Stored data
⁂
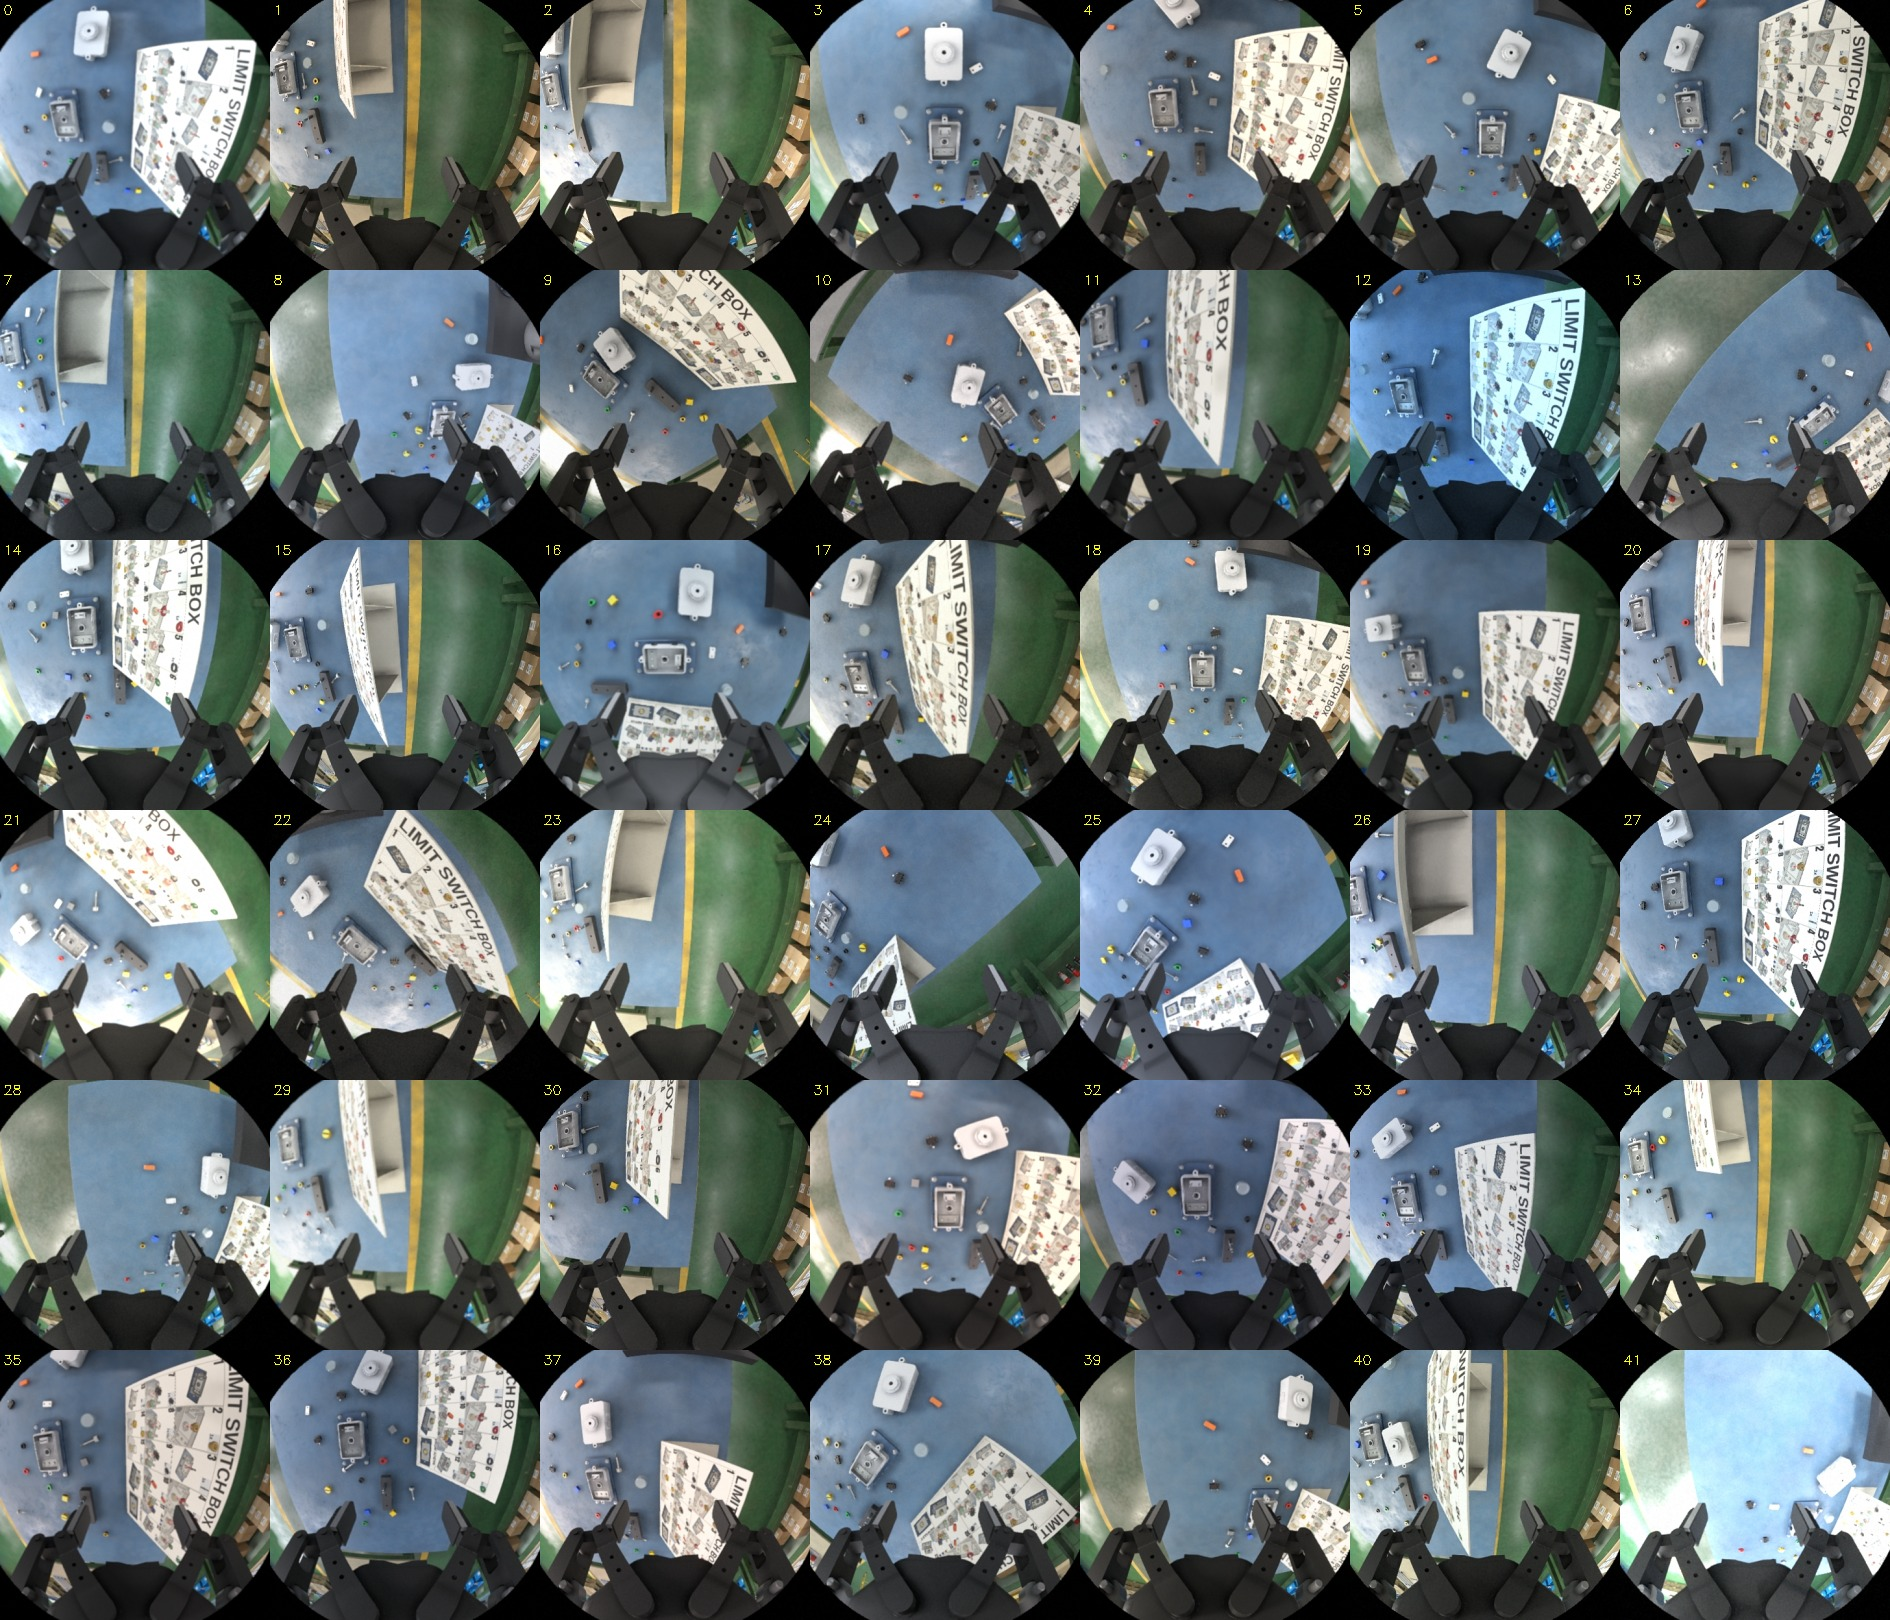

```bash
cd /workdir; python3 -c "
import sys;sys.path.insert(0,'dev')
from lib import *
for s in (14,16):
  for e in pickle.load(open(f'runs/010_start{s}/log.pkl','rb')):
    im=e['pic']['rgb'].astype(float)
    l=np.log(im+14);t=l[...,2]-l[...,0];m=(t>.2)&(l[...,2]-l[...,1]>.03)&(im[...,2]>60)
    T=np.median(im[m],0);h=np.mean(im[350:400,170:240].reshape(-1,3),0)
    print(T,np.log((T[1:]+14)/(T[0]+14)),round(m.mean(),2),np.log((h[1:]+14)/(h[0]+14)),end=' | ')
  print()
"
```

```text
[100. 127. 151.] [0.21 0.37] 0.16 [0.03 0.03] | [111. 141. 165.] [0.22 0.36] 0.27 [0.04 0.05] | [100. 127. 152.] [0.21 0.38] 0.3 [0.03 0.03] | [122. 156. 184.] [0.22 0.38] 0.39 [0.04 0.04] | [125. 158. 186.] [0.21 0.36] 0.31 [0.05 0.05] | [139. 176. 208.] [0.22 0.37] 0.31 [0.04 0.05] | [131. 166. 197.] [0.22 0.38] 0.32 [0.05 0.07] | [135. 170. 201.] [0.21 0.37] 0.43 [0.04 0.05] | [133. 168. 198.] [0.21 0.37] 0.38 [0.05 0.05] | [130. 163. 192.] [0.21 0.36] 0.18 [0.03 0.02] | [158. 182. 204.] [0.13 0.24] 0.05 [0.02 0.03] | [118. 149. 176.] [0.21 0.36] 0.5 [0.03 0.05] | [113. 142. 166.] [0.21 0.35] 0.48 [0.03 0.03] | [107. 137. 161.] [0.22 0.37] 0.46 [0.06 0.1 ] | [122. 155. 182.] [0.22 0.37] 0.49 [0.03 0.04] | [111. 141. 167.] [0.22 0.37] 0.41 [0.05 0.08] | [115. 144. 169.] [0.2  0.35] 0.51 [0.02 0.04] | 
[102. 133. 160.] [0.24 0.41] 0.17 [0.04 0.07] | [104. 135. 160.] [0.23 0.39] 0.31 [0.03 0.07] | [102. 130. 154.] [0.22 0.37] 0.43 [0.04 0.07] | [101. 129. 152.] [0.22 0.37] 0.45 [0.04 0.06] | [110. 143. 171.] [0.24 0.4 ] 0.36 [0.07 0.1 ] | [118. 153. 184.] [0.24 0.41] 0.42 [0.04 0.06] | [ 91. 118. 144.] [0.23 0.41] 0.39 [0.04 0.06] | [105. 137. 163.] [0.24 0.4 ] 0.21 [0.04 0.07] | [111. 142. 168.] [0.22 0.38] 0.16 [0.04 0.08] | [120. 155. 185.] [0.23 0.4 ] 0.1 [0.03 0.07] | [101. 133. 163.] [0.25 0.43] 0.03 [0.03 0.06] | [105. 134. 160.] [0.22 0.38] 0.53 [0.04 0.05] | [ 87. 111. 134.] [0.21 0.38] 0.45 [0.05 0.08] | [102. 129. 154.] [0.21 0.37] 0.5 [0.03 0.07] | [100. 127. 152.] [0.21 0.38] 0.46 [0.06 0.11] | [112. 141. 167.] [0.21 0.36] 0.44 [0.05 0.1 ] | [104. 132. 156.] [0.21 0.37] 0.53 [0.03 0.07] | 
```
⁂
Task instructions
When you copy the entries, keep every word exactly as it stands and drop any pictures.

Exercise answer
```bash
cd /workdir; python3 -c "
import sys;sys.path.insert(0,'dev')
from lib import *
for s in (14,16):
  for e in pickle.load(open(f'runs/010_start{s}/log.pkl','rb')):
    im=e['pic']['rgb'].astype(float)
    l=np.log(im+14);t=l[...,2]-l[...,0];m=(t>.2)&(l[...,2]-l[...,1]>.03)&(im[...,2]>60)
    T=np.median(im[m],0);h=np.mean(im[350:400,170:240].reshape(-1,3),0)
    print(T,np.log((T[1:]+14)/(T[0]+14)),round(m.mean(),2),np.log((h[1:]+14)/(h[0]+14)),end=' | ')
  print()
"
```

```text
[100. 127. 151.] [0.21 0.37] 0.16 [0.03 0.03] | [111. 141. 165.] [0.22 0.36] 0.27 [0.04 0.05] | [100. 127. 152.] [0.21 0.38] 0.3 [0.03 0.03] | [122. 156. 184.] [0.22 0.38] 0.39 [0.04 0.04] | [125. 158. 186.] [0.21 0.36] 0.31 [0.05 0.05] | [139. 176. 208.] [0.22 0.37] 0.31 [0.04 0.05] | [131. 166. 197.] [0.22 0.38] 0.32 [0.05 0.07] | [135. 170. 201.] [0.21 0.37] 0.43 [0.04 0.05] | [133. 168. 198.] [0.21 0.37] 0.38 [0.05 0.05] | [130. 163. 192.] [0.21 0.36] 0.18 [0.03 0.02] | [158. 182. 204.] [0.13 0.24] 0.05 [0.02 0.03] | [118. 149. 176.] [0.21 0.36] 0.5 [0.03 0.05] | [113. 142. 166.] [0.21 0.35] 0.48 [0.03 0.03] | [107. 137. 161.] [0.22 0.37] 0.46 [0.06 0.1 ] | [122. 155. 182.] [0.22 0.37] 0.49 [0.03 0.04] | [111. 141. 167.] [0.22 0.37] 0.41 [0.05 0.08] | [115. 144. 169.] [0.2  0.35] 0.51 [0.02 0.04] | 
[102. 133. 160.] [0.24 0.41] 0.17 [0.04 0.07] | [104. 135. 160.] [0.23 0.39] 0.31 [0.03 0.07] | [102. 130. 154.] [0.22 0.37] 0.43 [0.04 0.07] | [101. 129. 152.] [0.22 0.37] 0.45 [0.04 0.06] | [110. 143. 171.] [0.24 0.4 ] 0.36 [0.07 0.1 ] | [118. 153. 184.] [0.24 0.41] 0.42 [0.04 0.06] | [ 91. 118. 144.] [0.23 0.41] 0.39 [0.04 0.06] | [105. 137. 163.] [0.24 0.4 ] 0.21 [0.04 0.07] | [111. 142. 168.] [0.22 0.38] 0.16 [0.04 0.08] | [120. 155. 185.] [0.23 0.4 ] 0.1 [0.03 0.07] | [101. 133. 163.] [0.25 0.43] 0.03 [0.03 0.06] | [105. 134. 160.] [0.22 0.38] 0.53 [0.04 0.05] | [ 87. 111. 134.] [0.21 0.38] 0.45 [0.05 0.08] | [102. 129. 154.] [0.21 0.37] 0.5 [0.03 0.07] | [100. 127. 152.] [0.21 0.38] 0.46 [0.06 0.11] | [112. 141. 167.] [0.21 0.36] 0.44 [0.05 0.1 ] | [104. 132. 156.] [0.21 0.37] 0.53 [0.03 0.07] | 
```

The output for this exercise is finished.